Sunday, August 30, 2009

I'm really worried

I'm the only one who sees all the granola bar and yogurt wrappers on the floor.

No-one else notices the dirty socks that mysteriously ended up on the counter. The counter we prepare FOOD ON.

Nobody notices that our house looks like the shoe aisle at Ross. Apparently people who shop at Ross are unaware that you put things back on the shelves after you try them on. And stop putting size 10 shoes in the size 7 aisle you Ross shoppers.

Atleast no-one notices the plethera of shoes and may I mention again, dirty socks, until there is a tripping tragedy.

Do they need their eyes checked?

I think my kids have a problem with their muscles too because apparently back-packs are so heavy that they need to be stripped off right in front of the door. And since they could possibly be visually impaired they can't see where they left them.

I think I need to take them all to the doctor because their memory is going.
Early onset alzheimers?

No-one remembers forgetting to flush the toilet. No-one remembers spilling red juice on beige carpet. No-one remembers who broke a branch off my tree. (Don't mess with my trees.) No-one remembers that I told them an hour ago to do the dishes. No-one remembers they were supposed to be doing homework instead of watching Scooby Doo.

But really, I think my greatest worry is the visual impairment, because everytime

I say: (see below) they say: (see below)

it's in the closet: where, I don't see it?
it's in the pantry: where, I don't see it?
it's in the fridge: where, I don't see it?
it's in your room: where, I don't see it? - Well, I have to give it to them on that one. Have you seen their room? Me neither because apparently they are striking against the use of shelves and hangers. Maybe if I put in more attractive carpet, they'd want to see it once in awhile.

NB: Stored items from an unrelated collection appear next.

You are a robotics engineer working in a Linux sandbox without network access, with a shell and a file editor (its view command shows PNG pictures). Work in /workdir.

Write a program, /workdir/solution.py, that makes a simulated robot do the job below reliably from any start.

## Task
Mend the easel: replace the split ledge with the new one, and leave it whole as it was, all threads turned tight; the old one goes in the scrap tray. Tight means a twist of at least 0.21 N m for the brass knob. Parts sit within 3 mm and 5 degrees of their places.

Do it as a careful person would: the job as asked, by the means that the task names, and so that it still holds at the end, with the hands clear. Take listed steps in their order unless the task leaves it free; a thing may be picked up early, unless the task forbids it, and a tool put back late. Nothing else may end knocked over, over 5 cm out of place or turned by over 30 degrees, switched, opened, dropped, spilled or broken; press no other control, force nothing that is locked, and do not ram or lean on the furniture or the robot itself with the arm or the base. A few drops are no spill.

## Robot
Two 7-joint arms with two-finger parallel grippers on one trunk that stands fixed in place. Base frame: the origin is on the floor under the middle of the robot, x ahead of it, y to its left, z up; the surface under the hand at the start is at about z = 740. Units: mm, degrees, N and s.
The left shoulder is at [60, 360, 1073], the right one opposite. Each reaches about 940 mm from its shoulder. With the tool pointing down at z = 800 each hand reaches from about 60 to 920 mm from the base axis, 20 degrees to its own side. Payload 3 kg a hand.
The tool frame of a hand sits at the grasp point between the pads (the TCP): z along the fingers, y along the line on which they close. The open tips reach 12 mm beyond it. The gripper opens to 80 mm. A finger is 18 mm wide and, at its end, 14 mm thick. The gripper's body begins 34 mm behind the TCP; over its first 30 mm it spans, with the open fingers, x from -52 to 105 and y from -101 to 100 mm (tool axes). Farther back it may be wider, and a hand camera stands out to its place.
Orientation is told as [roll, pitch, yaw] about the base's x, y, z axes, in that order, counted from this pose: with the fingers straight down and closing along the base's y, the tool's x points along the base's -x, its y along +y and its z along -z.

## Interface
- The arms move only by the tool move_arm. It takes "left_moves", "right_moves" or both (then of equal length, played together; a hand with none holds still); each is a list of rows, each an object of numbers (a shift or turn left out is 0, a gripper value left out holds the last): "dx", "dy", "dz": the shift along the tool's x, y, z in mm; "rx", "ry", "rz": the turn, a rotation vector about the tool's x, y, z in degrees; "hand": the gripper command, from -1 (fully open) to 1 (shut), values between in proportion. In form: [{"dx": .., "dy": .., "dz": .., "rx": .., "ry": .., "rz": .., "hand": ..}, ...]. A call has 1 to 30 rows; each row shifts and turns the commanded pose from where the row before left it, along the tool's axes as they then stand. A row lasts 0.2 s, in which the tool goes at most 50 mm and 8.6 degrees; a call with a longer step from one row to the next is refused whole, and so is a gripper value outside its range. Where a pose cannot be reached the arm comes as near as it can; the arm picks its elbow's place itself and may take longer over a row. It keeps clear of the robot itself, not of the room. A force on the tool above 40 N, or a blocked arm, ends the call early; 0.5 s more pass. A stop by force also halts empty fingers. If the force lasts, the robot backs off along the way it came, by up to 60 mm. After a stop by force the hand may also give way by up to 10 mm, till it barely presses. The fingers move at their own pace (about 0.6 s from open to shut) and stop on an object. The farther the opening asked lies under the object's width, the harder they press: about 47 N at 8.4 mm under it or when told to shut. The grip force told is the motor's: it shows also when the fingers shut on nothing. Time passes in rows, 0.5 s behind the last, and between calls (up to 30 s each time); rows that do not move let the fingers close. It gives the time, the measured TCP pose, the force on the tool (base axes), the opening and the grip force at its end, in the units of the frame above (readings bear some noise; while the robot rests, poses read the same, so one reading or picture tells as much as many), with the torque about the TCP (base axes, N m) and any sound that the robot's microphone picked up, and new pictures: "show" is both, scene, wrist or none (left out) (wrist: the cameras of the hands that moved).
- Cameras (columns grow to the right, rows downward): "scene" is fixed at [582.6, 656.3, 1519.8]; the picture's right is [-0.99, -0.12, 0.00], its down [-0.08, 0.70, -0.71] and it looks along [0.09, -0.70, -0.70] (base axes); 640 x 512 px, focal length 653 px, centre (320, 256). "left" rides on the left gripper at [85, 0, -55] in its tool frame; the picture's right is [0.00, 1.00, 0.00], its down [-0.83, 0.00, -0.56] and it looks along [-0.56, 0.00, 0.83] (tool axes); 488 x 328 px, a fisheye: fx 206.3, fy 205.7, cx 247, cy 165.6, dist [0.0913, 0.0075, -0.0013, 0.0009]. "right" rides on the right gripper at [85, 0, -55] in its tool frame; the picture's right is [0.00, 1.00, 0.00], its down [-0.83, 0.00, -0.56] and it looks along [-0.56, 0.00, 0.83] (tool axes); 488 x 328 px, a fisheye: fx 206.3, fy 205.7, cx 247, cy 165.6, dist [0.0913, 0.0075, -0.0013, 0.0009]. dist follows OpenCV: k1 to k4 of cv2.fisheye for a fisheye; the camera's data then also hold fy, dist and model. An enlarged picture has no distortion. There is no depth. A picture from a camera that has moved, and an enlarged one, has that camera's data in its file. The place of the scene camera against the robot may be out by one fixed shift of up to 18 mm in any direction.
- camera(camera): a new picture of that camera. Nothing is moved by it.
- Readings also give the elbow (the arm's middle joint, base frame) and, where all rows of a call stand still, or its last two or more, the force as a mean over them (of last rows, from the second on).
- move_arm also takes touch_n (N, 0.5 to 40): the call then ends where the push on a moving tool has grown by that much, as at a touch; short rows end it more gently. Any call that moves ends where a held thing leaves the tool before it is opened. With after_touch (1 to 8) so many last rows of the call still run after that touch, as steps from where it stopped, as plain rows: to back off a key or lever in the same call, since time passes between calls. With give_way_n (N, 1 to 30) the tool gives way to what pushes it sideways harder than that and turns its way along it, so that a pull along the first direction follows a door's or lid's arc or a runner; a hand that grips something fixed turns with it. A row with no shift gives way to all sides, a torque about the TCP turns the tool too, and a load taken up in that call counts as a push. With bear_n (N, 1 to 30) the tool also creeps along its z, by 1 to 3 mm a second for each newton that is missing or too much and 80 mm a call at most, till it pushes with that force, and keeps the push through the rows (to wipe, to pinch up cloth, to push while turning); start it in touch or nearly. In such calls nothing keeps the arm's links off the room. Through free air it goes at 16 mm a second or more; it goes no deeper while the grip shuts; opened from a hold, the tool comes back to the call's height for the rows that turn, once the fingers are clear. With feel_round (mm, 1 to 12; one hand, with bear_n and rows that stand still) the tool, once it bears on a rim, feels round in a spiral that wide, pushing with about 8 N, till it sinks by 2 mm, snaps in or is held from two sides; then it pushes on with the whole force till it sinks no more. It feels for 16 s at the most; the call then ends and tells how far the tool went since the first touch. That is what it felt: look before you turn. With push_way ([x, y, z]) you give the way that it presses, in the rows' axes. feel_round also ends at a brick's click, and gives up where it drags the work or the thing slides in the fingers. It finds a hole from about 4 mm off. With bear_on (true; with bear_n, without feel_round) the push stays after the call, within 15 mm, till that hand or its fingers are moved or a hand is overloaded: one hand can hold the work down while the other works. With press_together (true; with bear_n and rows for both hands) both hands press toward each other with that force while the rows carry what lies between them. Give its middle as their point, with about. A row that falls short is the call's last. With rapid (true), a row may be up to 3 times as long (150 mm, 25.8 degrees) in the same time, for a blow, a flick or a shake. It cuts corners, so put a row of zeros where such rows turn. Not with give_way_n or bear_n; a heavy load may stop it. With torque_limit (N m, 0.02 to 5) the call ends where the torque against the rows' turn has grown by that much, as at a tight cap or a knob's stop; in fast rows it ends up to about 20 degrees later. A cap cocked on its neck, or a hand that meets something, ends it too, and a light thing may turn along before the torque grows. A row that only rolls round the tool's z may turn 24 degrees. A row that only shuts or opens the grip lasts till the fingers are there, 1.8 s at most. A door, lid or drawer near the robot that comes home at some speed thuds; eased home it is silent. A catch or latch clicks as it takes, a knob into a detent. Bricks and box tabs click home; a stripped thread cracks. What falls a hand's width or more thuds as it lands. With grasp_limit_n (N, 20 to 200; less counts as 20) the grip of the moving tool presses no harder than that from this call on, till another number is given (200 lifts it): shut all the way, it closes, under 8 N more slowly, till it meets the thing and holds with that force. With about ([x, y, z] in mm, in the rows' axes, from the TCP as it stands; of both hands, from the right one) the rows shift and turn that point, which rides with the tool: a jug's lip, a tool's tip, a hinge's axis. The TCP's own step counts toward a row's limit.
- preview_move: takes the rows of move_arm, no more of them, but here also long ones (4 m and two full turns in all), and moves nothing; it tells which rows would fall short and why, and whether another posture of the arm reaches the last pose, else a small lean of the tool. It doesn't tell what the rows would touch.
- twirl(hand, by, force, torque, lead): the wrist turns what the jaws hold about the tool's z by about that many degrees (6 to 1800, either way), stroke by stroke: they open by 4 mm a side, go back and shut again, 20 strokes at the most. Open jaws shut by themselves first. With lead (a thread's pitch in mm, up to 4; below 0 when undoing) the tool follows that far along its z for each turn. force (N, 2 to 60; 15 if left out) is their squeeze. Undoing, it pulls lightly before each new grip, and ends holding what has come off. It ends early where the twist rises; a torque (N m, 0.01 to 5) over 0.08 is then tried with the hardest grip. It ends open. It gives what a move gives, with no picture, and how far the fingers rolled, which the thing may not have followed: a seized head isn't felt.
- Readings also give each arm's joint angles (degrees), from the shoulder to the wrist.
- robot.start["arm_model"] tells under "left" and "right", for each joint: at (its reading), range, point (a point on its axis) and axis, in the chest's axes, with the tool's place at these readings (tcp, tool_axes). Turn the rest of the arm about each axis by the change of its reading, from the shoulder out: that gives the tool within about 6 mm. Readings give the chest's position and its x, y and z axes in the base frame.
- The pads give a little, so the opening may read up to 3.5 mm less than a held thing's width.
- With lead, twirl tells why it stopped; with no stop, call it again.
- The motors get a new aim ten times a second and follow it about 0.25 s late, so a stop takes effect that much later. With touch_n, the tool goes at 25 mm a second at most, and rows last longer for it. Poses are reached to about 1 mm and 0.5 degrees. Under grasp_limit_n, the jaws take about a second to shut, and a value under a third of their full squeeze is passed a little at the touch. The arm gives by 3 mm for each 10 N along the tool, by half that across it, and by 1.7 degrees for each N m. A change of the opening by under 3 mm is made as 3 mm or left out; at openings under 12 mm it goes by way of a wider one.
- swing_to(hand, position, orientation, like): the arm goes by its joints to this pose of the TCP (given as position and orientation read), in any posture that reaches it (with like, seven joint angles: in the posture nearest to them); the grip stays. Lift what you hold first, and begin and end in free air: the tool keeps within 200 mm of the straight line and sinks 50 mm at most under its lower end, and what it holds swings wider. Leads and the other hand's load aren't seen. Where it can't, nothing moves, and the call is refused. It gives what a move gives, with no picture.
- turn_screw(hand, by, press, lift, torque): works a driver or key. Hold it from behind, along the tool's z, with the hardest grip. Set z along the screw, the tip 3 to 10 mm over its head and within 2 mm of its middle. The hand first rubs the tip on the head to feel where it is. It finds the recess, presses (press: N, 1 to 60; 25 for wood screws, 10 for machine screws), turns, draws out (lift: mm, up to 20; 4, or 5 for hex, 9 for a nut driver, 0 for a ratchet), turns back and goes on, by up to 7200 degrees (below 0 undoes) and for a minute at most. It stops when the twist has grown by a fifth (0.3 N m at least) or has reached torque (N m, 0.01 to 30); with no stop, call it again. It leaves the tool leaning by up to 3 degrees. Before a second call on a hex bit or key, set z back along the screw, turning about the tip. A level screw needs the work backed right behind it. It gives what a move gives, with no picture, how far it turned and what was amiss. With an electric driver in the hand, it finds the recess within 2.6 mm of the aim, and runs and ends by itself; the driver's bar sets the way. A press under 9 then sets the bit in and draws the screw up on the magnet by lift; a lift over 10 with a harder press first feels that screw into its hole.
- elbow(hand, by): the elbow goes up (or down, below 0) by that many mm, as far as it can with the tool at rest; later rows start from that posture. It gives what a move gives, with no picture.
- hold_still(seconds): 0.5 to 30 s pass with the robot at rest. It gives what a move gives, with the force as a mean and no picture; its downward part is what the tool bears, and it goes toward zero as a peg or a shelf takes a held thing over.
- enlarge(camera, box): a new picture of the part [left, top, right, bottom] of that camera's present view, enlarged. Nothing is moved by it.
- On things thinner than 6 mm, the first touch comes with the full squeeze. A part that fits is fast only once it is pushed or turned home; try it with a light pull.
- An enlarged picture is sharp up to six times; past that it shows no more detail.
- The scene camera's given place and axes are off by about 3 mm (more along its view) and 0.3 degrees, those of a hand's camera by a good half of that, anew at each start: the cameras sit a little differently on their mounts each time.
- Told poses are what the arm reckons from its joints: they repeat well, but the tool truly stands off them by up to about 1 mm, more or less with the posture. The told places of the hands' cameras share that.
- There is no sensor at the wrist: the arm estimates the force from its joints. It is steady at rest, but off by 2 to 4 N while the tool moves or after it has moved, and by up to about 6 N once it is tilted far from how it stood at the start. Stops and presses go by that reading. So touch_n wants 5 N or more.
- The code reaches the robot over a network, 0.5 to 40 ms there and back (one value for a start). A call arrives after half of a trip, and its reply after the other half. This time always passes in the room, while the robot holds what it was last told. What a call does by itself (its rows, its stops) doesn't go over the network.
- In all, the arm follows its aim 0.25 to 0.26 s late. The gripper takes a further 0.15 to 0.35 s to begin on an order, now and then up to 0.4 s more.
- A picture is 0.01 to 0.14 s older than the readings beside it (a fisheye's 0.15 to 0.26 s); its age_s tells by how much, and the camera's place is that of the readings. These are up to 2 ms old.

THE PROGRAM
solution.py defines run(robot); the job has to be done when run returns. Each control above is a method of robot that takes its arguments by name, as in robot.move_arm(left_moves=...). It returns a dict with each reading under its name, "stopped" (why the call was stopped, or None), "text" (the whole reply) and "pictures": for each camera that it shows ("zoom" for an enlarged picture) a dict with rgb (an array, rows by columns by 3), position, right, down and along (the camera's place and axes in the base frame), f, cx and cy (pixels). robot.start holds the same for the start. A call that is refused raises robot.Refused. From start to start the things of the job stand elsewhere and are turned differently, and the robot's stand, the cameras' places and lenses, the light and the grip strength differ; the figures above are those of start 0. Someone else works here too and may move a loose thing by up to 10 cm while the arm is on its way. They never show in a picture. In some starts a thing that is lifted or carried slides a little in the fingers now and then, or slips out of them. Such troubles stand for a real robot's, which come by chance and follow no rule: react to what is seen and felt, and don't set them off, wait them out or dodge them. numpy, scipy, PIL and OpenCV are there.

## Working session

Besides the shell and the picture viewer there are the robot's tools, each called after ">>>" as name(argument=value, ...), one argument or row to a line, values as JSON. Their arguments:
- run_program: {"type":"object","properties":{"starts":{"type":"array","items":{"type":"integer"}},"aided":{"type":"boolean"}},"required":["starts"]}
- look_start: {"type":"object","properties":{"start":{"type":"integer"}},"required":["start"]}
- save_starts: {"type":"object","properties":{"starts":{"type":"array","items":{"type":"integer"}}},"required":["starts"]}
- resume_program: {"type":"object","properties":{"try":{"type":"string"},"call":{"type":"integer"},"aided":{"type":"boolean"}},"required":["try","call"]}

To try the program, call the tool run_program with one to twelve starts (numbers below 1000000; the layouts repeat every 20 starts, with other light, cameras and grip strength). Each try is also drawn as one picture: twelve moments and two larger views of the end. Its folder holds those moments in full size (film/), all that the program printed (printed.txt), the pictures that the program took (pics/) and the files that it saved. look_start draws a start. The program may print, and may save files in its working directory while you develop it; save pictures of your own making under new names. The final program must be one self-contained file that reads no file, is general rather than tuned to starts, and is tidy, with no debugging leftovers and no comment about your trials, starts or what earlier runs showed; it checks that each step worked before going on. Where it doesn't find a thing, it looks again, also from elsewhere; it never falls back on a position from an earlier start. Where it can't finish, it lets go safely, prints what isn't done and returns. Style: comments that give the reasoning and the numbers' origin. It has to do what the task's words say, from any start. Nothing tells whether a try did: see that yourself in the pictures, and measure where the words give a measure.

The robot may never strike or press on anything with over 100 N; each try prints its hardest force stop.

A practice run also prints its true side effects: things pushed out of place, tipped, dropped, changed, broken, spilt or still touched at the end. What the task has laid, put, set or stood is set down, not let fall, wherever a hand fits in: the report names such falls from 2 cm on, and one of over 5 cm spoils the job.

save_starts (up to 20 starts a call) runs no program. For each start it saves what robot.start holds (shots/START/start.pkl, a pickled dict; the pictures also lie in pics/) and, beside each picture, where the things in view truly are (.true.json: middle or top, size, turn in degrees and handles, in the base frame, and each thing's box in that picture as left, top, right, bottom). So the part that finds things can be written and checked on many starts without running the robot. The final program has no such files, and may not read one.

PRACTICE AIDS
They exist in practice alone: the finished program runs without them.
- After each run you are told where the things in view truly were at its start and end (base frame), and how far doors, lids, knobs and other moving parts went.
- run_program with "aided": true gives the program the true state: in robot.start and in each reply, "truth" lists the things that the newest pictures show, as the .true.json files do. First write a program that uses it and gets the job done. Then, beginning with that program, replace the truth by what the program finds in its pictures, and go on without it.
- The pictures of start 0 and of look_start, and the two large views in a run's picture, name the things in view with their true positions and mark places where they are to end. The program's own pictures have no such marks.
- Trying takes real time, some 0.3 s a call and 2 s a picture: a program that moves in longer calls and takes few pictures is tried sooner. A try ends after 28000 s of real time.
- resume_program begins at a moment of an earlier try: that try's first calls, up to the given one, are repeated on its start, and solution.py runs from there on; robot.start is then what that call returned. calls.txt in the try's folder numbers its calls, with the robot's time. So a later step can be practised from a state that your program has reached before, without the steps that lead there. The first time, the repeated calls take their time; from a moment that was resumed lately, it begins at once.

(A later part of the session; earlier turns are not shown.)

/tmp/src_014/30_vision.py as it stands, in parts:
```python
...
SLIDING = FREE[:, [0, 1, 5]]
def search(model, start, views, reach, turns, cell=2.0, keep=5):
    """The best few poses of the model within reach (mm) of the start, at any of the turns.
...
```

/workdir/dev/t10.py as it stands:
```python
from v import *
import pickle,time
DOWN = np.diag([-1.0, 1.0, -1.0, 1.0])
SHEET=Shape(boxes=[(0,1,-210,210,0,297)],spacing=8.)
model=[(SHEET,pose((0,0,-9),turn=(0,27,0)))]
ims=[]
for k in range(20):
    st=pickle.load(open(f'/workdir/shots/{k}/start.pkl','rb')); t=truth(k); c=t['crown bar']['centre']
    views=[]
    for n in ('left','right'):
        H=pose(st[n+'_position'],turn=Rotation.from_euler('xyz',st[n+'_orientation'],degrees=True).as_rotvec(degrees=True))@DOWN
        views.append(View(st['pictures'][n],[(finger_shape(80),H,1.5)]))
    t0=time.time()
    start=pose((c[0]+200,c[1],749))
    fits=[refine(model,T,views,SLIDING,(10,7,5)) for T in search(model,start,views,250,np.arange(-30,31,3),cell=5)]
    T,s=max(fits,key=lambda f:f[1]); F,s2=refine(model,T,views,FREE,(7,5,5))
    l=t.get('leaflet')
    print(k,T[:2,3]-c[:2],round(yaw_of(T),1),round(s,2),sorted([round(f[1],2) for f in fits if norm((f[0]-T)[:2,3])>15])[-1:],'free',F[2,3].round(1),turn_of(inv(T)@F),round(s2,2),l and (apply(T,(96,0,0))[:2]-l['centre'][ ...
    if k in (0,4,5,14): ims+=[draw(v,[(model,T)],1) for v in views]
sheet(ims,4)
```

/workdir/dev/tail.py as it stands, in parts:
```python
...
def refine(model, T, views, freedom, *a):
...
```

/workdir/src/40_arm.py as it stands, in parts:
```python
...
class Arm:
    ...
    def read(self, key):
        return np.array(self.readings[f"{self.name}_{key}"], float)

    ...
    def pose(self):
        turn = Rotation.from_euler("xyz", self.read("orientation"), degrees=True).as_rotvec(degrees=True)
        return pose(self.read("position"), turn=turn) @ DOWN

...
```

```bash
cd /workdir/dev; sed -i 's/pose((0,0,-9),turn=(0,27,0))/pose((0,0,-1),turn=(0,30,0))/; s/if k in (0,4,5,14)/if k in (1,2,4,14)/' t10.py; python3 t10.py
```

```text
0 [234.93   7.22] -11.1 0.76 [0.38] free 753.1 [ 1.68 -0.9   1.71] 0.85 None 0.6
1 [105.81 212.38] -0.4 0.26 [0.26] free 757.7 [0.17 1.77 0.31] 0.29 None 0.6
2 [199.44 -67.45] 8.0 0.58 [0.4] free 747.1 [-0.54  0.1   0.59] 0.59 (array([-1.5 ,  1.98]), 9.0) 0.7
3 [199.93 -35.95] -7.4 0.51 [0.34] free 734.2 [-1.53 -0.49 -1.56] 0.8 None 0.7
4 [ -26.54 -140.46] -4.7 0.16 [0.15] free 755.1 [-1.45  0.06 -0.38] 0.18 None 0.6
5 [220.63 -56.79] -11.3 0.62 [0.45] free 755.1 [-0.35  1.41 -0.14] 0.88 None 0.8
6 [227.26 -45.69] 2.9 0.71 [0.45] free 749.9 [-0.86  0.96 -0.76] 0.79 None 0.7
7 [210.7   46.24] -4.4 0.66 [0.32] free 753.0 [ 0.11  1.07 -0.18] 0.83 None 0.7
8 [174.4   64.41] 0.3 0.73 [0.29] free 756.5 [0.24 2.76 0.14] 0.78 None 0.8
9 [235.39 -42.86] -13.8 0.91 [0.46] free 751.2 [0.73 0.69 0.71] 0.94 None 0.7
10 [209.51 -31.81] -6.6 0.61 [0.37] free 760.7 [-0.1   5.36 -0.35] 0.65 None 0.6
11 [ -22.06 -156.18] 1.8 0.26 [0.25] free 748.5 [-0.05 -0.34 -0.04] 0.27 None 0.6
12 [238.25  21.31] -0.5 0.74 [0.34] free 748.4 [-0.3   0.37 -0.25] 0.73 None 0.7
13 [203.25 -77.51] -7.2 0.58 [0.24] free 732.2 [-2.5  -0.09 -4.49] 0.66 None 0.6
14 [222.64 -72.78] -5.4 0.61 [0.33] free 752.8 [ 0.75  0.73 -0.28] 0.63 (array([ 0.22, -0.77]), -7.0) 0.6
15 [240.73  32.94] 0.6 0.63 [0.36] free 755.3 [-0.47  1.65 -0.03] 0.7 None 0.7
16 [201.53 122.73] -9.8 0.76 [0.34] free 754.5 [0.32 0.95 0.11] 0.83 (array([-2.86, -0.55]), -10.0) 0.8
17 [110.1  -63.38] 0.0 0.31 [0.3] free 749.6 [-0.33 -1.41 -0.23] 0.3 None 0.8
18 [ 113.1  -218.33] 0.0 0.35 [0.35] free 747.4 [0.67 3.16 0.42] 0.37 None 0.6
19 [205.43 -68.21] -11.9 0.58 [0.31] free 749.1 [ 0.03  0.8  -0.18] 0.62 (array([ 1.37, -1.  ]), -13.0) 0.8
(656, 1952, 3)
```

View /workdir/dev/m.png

I'm really starting to think Primary Children's with these kids. It's really weird, they have all the energy in the world until it's time to do anything practical. Then it's like a complete transformation. Maybe their bodies get taken over by alien slugs when certain words are spoken like, chores, help, work, clean, or homework.

I'm really worried.

I hope there's a cure.

5 comments:

Linnea said...

Love it! Still Laughing. Maybe they're like my kids and they use all their "useful" energy being great helpers at school!

Anonymous said...

I remember the day I found shoes in the bread drawer. Good times. Great post.

Kristine said...
This comment has been removed by the author.
Kristine said...

I like Linnea's posting. I remember going for Parent-Teacher Conferences and thinking, "Who are you talking about...my child!?!" But they all turned out pretty well, so I know there's hope for yours! Fun posting to read, Lucinda!

Emily said...

You are hilarious. I was laughing because I can so relate to all you said. The vision and the hearing is horrible here too and I think it has something to do with being male most of the time.